Osler-Weber-Rendu Syndrome (OWR), also known as Hereditary Hemorrhagic Telangiectasia (HHT), is an inherited condition affecting the blood vessels. It affects approximately one person out of 10,000, or about 1.2 million people throughout the world.
Causes of Osler-Weber-Rendu Syndrome
Osler-Weber-Rendu syndrome is a genetic disorder caused by an abnormality in either the endoglin gene (ENG) on chromosome 9, or the activin receptor-like kinase 1 gene (ALK1) on chromosome 12. Both of these genes are involved in blood vessel formation. A mutation in either of these genes will result in similar OWR symptoms. People suffering from the disorder generally only have an abnormality in one of the genes.
OWR syndrome has an autosomal dominant pattern of inheritance, meaning only one copy of the abnormal gene is necessary to cause the disease and to pass it on. Each child of an individual who has the disorder has a 50% chance of inheriting it. The vast majority of those affected have a family history of the disorder.
Symptoms of Osler-Weber-Rendu Syndrome
Most symptoms of OWR syndrome are due to abnormal formation of the capillaries, tiny vessels that normally connect arteries to veins. Abnormalities in capillary formation cause defects known as arteriovenous malformations (AVMs). These are fragile areas in the vessels that cause them to break easily. AVMs may occur on the surface of the skin or in the lungs, brain, liver, stomach or gastrointestinal tract. Symptoms of Osler-Weber-Rendu syndrome often begin to appear in affected people when they are between 10 and 20 years old, and increase with age. Here are some common symptoms:
- Telangiectasias, which are small AVMs that may appear on the skin as red spots on the face, hands, lips or inside the mouth. They are fragile and may bleed spontaneously or from minor trauma.
- Nosebleeds (epistaxis) usually begin to appear at around 12 years of age due to telangiectasias in the nose.
- Anemia can be caused by blood loss from frequent nosebleeds or bleeding from AVMs elsewhere in the body such as the gastrointestinal tract.

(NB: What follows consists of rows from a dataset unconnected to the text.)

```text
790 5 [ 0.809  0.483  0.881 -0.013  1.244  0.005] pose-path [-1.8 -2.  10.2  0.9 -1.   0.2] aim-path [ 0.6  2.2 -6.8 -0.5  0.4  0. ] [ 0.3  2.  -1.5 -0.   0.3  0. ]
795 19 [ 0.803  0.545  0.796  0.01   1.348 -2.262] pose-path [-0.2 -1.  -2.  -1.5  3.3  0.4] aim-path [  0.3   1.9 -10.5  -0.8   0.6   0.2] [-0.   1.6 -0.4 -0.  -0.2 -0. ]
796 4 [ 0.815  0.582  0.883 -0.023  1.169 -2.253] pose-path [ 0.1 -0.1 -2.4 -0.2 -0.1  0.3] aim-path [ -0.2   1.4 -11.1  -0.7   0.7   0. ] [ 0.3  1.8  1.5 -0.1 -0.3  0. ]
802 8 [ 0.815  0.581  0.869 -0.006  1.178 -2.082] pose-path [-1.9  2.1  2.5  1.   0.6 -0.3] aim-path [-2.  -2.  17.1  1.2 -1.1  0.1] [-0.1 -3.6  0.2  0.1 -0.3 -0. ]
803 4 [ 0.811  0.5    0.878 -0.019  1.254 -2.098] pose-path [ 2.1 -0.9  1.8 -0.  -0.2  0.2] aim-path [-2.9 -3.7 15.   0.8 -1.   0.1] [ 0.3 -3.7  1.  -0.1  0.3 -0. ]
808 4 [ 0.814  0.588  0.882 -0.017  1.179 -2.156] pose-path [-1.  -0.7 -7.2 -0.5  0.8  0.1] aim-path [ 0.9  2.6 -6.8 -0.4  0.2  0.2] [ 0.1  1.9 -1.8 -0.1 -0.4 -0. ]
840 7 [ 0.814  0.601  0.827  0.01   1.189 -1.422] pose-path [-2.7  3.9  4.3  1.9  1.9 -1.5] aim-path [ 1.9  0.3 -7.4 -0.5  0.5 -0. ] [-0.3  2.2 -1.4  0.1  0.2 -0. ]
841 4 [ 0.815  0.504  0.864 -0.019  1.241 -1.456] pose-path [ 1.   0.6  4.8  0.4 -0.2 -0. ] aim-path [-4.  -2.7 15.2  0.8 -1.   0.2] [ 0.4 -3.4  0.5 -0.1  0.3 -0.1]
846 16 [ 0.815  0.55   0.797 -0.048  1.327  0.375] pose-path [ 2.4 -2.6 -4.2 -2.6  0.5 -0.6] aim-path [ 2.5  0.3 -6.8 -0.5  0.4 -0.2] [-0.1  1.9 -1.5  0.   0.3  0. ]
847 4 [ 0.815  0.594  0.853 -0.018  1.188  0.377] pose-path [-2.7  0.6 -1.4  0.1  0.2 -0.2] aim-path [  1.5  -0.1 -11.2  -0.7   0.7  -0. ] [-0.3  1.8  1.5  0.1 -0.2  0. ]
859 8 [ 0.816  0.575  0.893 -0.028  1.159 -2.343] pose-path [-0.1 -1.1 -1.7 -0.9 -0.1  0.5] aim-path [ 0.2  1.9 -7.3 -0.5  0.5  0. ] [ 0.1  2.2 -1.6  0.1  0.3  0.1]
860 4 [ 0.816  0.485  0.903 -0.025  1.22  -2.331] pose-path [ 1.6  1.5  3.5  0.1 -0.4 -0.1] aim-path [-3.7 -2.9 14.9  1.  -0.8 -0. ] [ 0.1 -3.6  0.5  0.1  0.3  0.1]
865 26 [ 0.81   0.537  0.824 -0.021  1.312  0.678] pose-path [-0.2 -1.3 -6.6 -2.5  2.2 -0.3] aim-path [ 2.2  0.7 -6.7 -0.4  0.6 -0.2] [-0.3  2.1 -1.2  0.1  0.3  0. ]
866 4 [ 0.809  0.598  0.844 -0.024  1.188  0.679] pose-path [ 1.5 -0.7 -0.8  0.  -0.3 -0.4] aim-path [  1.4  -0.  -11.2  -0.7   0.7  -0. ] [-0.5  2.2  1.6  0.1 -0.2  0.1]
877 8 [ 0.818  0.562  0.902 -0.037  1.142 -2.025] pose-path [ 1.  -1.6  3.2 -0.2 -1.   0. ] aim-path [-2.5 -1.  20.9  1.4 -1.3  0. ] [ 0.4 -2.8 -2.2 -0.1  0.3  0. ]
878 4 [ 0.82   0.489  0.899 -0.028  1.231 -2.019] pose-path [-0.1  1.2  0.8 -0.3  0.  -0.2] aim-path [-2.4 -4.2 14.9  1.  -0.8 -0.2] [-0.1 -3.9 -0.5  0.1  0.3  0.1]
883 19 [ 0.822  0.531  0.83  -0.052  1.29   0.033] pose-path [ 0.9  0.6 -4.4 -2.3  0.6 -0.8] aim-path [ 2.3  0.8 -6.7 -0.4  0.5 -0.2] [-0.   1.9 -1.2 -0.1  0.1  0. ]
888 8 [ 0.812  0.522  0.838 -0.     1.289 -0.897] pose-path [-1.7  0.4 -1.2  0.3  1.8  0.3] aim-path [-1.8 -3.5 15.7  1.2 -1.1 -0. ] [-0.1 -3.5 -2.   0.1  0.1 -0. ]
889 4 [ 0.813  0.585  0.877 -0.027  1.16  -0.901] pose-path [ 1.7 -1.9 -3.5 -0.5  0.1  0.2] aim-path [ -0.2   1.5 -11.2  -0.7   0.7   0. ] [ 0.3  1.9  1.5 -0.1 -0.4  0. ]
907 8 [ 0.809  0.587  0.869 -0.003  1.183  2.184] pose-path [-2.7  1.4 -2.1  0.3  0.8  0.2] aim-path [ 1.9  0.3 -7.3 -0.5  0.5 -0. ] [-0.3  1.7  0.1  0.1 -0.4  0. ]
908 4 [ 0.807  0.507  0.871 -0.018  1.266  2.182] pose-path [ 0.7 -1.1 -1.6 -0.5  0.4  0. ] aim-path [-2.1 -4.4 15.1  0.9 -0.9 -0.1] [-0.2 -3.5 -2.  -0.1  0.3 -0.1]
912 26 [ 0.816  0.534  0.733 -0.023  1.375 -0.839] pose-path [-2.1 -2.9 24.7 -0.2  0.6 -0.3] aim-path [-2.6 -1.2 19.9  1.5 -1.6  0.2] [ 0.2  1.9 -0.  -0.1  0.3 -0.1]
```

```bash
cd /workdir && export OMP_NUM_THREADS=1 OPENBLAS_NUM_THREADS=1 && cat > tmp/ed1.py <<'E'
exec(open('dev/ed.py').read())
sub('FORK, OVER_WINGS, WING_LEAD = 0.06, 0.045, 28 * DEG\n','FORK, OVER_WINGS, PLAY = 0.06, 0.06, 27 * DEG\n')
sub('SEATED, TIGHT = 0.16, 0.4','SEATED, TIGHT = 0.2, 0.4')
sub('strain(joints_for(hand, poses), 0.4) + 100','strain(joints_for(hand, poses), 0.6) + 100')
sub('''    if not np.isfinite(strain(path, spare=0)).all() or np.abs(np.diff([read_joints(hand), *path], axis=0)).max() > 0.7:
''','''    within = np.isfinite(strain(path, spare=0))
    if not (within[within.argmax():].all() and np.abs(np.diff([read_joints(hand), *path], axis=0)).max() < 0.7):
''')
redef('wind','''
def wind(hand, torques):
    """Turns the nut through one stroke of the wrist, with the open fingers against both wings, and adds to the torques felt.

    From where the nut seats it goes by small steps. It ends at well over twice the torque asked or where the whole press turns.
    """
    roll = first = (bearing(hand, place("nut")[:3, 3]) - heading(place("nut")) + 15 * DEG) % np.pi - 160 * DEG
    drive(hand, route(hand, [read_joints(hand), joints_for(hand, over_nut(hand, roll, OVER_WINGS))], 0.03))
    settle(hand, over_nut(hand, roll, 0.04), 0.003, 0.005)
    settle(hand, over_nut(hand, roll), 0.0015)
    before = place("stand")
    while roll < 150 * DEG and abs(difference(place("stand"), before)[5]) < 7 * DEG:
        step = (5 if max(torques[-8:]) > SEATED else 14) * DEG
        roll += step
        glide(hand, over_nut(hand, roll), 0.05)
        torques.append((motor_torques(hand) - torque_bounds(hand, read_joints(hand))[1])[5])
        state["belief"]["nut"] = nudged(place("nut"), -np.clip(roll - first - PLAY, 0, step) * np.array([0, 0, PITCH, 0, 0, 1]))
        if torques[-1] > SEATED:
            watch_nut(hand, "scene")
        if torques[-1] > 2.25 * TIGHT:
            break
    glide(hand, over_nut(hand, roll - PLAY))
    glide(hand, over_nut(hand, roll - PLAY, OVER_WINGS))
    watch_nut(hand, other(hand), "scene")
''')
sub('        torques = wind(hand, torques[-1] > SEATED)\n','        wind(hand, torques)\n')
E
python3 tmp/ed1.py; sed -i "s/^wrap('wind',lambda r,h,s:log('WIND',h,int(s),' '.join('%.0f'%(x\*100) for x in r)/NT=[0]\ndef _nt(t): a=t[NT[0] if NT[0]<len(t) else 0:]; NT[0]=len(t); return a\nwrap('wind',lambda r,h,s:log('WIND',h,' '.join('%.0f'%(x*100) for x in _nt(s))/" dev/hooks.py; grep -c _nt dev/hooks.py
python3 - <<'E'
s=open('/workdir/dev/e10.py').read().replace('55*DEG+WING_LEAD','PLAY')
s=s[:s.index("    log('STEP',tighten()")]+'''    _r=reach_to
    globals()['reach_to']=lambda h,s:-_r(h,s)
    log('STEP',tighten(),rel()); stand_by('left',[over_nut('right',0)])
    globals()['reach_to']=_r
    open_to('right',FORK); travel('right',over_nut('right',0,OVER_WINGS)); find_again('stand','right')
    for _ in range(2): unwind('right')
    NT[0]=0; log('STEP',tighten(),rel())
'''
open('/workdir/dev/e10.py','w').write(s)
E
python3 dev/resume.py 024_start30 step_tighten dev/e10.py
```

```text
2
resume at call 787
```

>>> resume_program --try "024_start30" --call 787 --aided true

- Pulmonary AVMs cause bleeding in the lungs, increase the risk of bacterial infections by interfering with the normal filtering processes, cause low oxygen levels, migraine headaches, and possibly lead to stroke.
- Brain AVMs can cause headaches, seizures, paralysis or stroke.
- Liver AVMs can interfere with normal circulation and lead to a risk of heart failure.
- Gastrointestinal AVMs can cause significant loss of blood, leading to anemia.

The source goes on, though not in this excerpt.